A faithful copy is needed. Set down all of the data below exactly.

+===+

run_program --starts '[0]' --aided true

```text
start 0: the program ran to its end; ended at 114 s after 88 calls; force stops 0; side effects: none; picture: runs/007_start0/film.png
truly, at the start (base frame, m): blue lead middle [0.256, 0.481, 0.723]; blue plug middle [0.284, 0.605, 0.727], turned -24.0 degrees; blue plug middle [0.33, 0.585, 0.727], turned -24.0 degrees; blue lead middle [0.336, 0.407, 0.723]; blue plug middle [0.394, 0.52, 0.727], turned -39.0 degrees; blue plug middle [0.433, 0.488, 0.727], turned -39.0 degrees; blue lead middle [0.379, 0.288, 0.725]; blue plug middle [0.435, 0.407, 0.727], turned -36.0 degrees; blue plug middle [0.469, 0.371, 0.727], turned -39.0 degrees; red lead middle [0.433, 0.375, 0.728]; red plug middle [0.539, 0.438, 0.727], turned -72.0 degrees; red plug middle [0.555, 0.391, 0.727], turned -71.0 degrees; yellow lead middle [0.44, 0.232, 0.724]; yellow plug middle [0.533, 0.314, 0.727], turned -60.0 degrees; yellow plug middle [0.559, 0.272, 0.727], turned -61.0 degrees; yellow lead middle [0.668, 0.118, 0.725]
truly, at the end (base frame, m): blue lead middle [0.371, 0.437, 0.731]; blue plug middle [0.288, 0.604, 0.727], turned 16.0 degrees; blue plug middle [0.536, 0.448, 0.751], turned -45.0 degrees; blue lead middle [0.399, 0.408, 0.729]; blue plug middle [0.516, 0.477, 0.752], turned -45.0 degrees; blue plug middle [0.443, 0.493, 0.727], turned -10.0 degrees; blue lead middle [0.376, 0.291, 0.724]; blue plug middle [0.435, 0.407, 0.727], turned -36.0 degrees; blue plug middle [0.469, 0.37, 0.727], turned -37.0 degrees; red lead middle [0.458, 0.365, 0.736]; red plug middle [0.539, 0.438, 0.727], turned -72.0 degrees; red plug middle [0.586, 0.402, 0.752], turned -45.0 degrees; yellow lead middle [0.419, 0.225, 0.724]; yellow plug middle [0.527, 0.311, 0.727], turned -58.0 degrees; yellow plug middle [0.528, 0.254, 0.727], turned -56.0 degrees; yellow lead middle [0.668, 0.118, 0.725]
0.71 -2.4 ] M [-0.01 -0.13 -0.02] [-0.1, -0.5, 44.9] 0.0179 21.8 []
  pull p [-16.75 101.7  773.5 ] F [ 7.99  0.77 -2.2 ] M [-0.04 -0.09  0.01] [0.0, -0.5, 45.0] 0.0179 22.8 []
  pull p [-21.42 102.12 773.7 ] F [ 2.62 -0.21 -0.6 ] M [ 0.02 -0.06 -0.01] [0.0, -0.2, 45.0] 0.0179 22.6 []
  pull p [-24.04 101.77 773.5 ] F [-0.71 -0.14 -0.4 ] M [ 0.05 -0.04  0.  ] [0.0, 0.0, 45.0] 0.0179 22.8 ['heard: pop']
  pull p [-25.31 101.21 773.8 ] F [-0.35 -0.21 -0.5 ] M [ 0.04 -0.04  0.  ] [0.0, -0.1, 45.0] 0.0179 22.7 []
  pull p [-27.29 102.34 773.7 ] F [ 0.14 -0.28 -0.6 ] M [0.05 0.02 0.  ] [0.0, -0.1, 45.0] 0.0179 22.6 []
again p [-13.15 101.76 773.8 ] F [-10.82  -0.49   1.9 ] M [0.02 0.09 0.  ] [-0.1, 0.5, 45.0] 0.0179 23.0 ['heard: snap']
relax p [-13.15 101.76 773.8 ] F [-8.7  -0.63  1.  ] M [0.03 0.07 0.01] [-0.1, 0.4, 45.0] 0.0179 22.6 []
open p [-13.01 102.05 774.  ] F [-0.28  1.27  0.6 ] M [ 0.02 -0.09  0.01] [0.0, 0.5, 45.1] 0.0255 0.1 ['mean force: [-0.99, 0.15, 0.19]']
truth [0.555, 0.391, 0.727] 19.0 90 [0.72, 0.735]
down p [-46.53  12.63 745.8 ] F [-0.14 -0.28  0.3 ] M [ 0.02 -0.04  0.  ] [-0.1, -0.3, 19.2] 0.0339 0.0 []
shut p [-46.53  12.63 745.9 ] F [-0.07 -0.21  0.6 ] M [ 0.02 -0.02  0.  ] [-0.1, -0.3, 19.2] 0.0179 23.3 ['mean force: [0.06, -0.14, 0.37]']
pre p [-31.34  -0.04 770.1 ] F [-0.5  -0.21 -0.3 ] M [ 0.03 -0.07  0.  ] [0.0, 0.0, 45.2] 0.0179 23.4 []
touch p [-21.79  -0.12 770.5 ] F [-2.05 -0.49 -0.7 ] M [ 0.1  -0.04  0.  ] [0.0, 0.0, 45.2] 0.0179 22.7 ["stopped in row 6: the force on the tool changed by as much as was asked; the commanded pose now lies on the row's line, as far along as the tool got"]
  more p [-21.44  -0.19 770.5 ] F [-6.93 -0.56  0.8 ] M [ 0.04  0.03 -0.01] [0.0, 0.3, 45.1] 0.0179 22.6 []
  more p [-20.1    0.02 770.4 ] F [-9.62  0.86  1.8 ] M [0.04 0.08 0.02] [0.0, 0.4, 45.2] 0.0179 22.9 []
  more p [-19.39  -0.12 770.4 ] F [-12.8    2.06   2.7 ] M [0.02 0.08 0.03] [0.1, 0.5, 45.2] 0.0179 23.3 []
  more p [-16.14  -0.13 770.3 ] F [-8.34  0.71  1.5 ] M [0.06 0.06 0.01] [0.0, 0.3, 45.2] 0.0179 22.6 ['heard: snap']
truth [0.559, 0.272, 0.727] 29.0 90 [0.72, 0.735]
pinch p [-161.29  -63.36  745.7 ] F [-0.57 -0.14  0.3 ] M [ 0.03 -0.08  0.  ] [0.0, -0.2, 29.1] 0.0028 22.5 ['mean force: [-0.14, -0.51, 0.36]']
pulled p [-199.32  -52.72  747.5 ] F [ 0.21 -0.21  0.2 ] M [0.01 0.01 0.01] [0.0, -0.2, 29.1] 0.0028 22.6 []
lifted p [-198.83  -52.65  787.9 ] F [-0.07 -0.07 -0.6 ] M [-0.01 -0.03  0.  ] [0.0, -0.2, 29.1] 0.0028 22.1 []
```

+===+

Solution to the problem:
run_program --starts '[0]' --aided true

```text
start 0: the program ran to its end; ended at 114 s after 88 calls; force stops 0; side effects: none; picture: runs/007_start0/film.png
truly, at the start (base frame, m): blue lead middle [0.256, 0.481, 0.723]; blue plug middle [0.284, 0.605, 0.727], turned -24.0 degrees; blue plug middle [0.33, 0.585, 0.727], turned -24.0 degrees; blue lead middle [0.336, 0.407, 0.723]; blue plug middle [0.394, 0.52, 0.727], turned -39.0 degrees; blue plug middle [0.433, 0.488, 0.727], turned -39.0 degrees; blue lead middle [0.379, 0.288, 0.725]; blue plug middle [0.435, 0.407, 0.727], turned -36.0 degrees; blue plug middle [0.469, 0.371, 0.727], turned -39.0 degrees; red lead middle [0.433, 0.375, 0.728]; red plug middle [0.539, 0.438, 0.727], turned -72.0 degrees; red plug middle [0.555, 0.391, 0.727], turned -71.0 degrees; yellow lead middle [0.44, 0.232, 0.724]; yellow plug middle [0.533, 0.314, 0.727], turned -60.0 degrees; yellow plug middle [0.559, 0.272, 0.727], turned -61.0 degrees; yellow lead middle [0.668, 0.118, 0.725]
truly, at the end (base frame, m): blue lead middle [0.371, 0.437, 0.731]; blue plug middle [0.288, 0.604, 0.727], turned 16.0 degrees; blue plug middle [0.536, 0.448, 0.751], turned -45.0 degrees; blue lead middle [0.399, 0.408, 0.729]; blue plug middle [0.516, 0.477, 0.752], turned -45.0 degrees; blue plug middle [0.443, 0.493, 0.727], turned -10.0 degrees; blue lead middle [0.376, 0.291, 0.724]; blue plug middle [0.435, 0.407, 0.727], turned -36.0 degrees; blue plug middle [0.469, 0.37, 0.727], turned -37.0 degrees; red lead middle [0.458, 0.365, 0.736]; red plug middle [0.539, 0.438, 0.727], turned -72.0 degrees; red plug middle [0.586, 0.402, 0.752], turned -45.0 degrees; yellow lead middle [0.419, 0.225, 0.724]; yellow plug middle [0.527, 0.311, 0.727], turned -58.0 degrees; yellow plug middle [0.528, 0.254, 0.727], turned -56.0 degrees; yellow lead middle [0.668, 0.118, 0.725]
0.71 -2.4 ] M [-0.01 -0.13 -0.02] [-0.1, -0.5, 44.9] 0.0179 21.8 []
  pull p [-16.75 101.7  773.5 ] F [ 7.99  0.77 -2.2 ] M [-0.04 -0.09  0.01] [0.0, -0.5, 45.0] 0.0179 22.8 []
  pull p [-21.42 102.12 773.7 ] F [ 2.62 -0.21 -0.6 ] M [ 0.02 -0.06 -0.01] [0.0, -0.2, 45.0] 0.0179 22.6 []
  pull p [-24.04 101.77 773.5 ] F [-0.71 -0.14 -0.4 ] M [ 0.05 -0.04  0.  ] [0.0, 0.0, 45.0] 0.0179 22.8 ['heard: pop']
  pull p [-25.31 101.21 773.8 ] F [-0.35 -0.21 -0.5 ] M [ 0.04 -0.04  0.  ] [0.0, -0.1, 45.0] 0.0179 22.7 []
  pull p [-27.29 102.34 773.7 ] F [ 0.14 -0.28 -0.6 ] M [0.05 0.02 0.  ] [0.0, -0.1, 45.0] 0.0179 22.6 []
again p [-13.15 101.76 773.8 ] F [-10.82  -0.49   1.9 ] M [0.02 0.09 0.  ] [-0.1, 0.5, 45.0] 0.0179 23.0 ['heard: snap']
relax p [-13.15 101.76 773.8 ] F [-8.7  -0.63  1.  ] M [0.03 0.07 0.01] [-0.1, 0.4, 45.0] 0.0179 22.6 []
open p [-13.01 102.05 774.  ] F [-0.28  1.27  0.6 ] M [ 0.02 -0.09  0.01] [0.0, 0.5, 45.1] 0.0255 0.1 ['mean force: [-0.99, 0.15, 0.19]']
truth [0.555, 0.391, 0.727] 19.0 90 [0.72, 0.735]
down p [-46.53  12.63 745.8 ] F [-0.14 -0.28  0.3 ] M [ 0.02 -0.04  0.  ] [-0.1, -0.3, 19.2] 0.0339 0.0 []
shut p [-46.53  12.63 745.9 ] F [-0.07 -0.21  0.6 ] M [ 0.02 -0.02  0.  ] [-0.1, -0.3, 19.2] 0.0179 23.3 ['mean force: [0.06, -0.14, 0.37]']
pre p [-31.34  -0.04 770.1 ] F [-0.5  -0.21 -0.3 ] M [ 0.03 -0.07  0.  ] [0.0, 0.0, 45.2] 0.0179 23.4 []
touch p [-21.79  -0.12 770.5 ] F [-2.05 -0.49 -0.7 ] M [ 0.1  -0.04  0.  ] [0.0, 0.0, 45.2] 0.0179 22.7 ["stopped in row 6: the force on the tool changed by as much as was asked; the commanded pose now lies on the row's line, as far along as the tool got"]
  more p [-21.44  -0.19 770.5 ] F [-6.93 -0.56  0.8 ] M [ 0.04  0.03 -0.01] [0.0, 0.3, 45.1] 0.0179 22.6 []
  more p [-20.1    0.02 770.4 ] F [-9.62  0.86  1.8 ] M [0.04 0.08 0.02] [0.0, 0.4, 45.2] 0.0179 22.9 []
  more p [-19.39  -0.12 770.4 ] F [-12.8    2.06   2.7 ] M [0.02 0.08 0.03] [0.1, 0.5, 45.2] 0.0179 23.3 []
  more p [-16.14  -0.13 770.3 ] F [-8.34  0.71  1.5 ] M [0.06 0.06 0.01] [0.0, 0.3, 45.2] 0.0179 22.6 ['heard: snap']
truth [0.559, 0.272, 0.727] 29.0 90 [0.72, 0.735]
pinch p [-161.29  -63.36  745.7 ] F [-0.57 -0.14  0.3 ] M [ 0.03 -0.08  0.  ] [0.0, -0.2, 29.1] 0.0028 22.5 ['mean force: [-0.14, -0.51, 0.36]']
pulled p [-199.32  -52.72  747.5 ] F [ 0.21 -0.21  0.2 ] M [0.01 0.01 0.01] [0.0, -0.2, 29.1] 0.0028 22.6 []
lifted p [-198.83  -52.65  787.9 ] F [-0.07 -0.07 -0.6 ] M [-0.01 -0.03  0.  ] [0.0, -0.2, 29.1] 0.0028 22.1 []
```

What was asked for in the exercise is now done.